Mardi 24 mars 2009 à 10:08

Hier.
Depuis le matin je mâchouillais du noir, je mordillais des larmes que je ravalais tout le temps. J'ai tenu jusqu'au soir, distraitement. J'ai fais à manger n'importe comment, me suis assise à table et. Sur le mur d'en face il y a le calendrier. Pendant tout le repas, j'ai joué à sauter du 23 mars au 26, je n'écoutais pas leurs voix, je sautillais du 23 au 24 au 25 au 26, j'étais ailleurs, j'enjambais trois jours en pensant un mois. Je faisais des calculs des comptes je prenais l'avion je revenais en France je repartais en nuages je voyageais en ciels maussades. Marie m'a regardé dans les yeux et m'a dit «Qu'est-ce qu'il y a dans ton cœur, Margot ?» je me suis concentrée sur mon verre et j'ai fait silence, le silence a duré comme ça, Marie l'a à nouveau rompu «Je faisais une prière dans ma tête pour ton papa». Sa phrase m'a vrillé le ventre, ça a fait un gouffre dans mon plancher, un syphon sous ma chaise. Je me suis levée, j'ai pris deux assiettes au hasard pour les mettre dans le lave-vaisselle, m'éloigner d'un mètre juste le temps de respirer, de reprendre contenance. Et la main contre l'évier j'ai senti que tout foutait le camp, je me suis rendue compte en une demi-seconde que ça n'allait plus du tout du tout du tout. Le dos tourné j'ai dit «Ich muss aufs Klo» et j'ai pensé weinen, weinen, weinen, weinen, je suis sortie de la cuisine, je les ai laissés, j'ai traversé les escaliers, le temps d'arriver tout en haut devant ma porte je pleurais.

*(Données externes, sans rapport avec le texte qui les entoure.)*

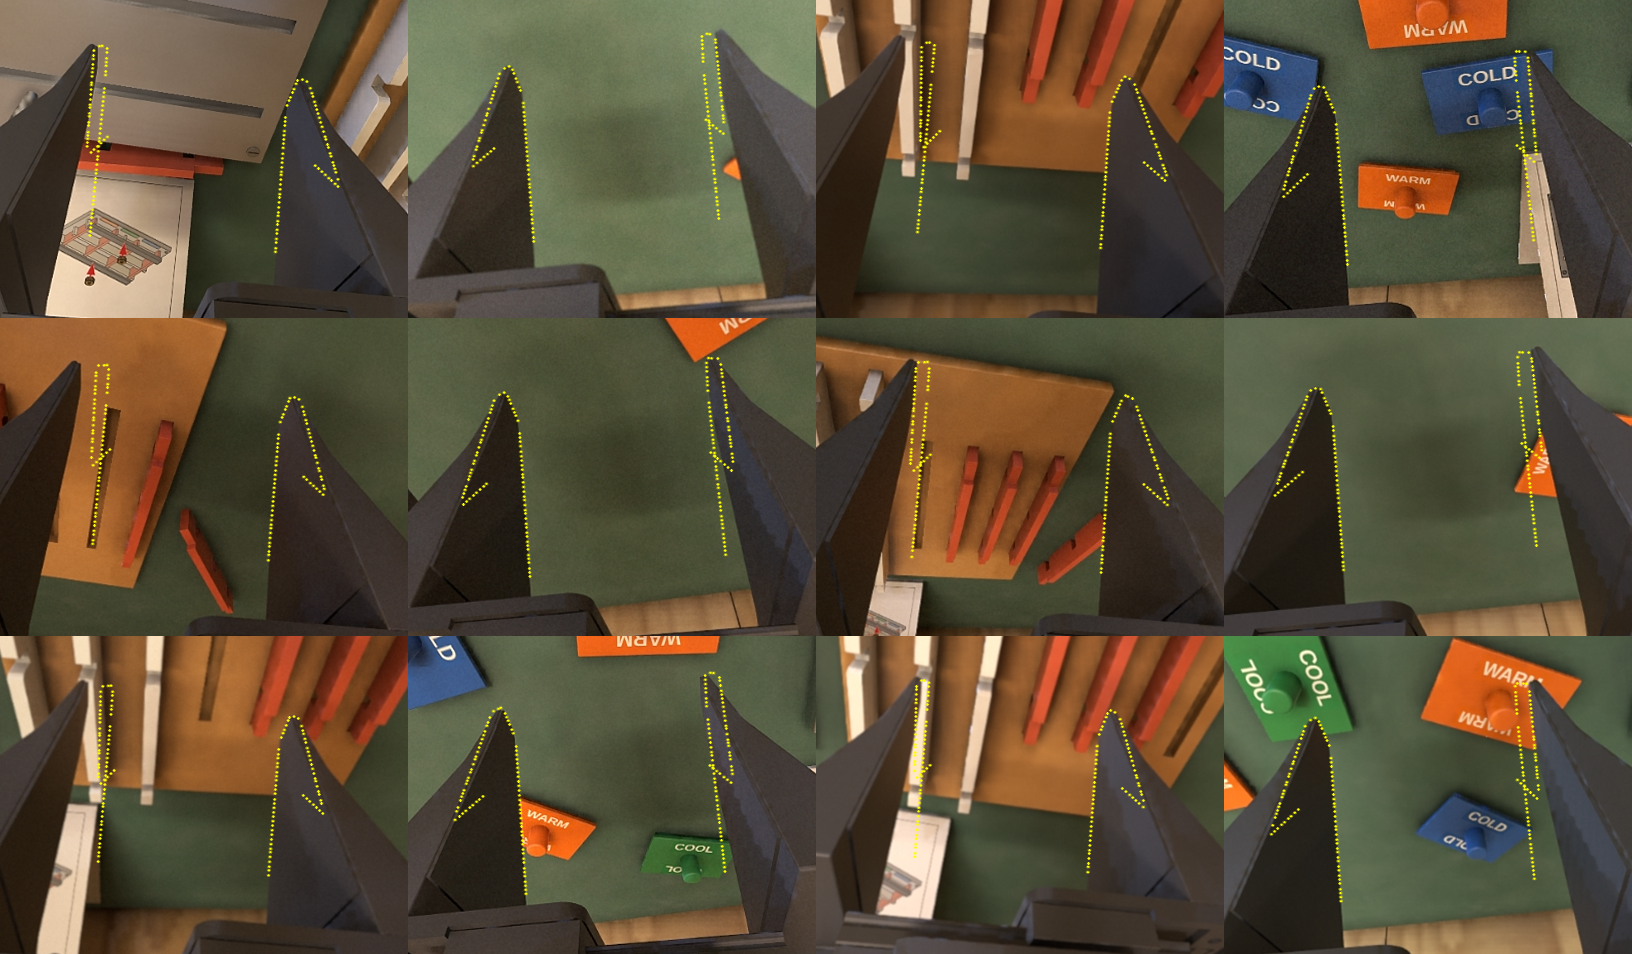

Et je suis restée là, des heures je crois, dans l'obscurité, contre le radiateur, à pleurer pleurer pleurer, à p
enser trois jours et puis un mois, avec le mascara qui devait me faire des dessins sur le menton, et je pleurais ce corps à l'abandon, ce corps maltraité abîmé ce corps qui joue à vaincre la vie, à la réduire en miettes, à l'assomer de coups à la tête, à l'étrangler par derrière. Et je pleurais mes silences, mes peurs, mes angoisses, mes barrages, mes barricades, mes égoïsmes, mes méchancetés, et je pleurais d'être loin, et puis d'être seule, et puis de ne pas savoir aimer, et de ne pas savoir donner. Je pleurais ces trois jours qui me fichent une trouille incommensurable, quelque chose comme un monstre, un cauchemar, je pleurais de me dire
Tiens, un mois qu'il n'est plus là. Qu'il n'existe pas. Qu'ils le gardent là-bas. Un mois déjà qu'il n'a pas bougé, pas parlé, une mois déjà qu'il vit de morphine, d'antibiotiques, de fluidifiants. Un mois que son coeur bat toujours et que tout le reste se détraque lentement.
Et j'ai pleuré tous les pleurs que je n'avais pas pleuré, avant.
Depuis, je me sens pastel. Les larmes ont arrondi les contours, adouci les angles, poli les reliefs.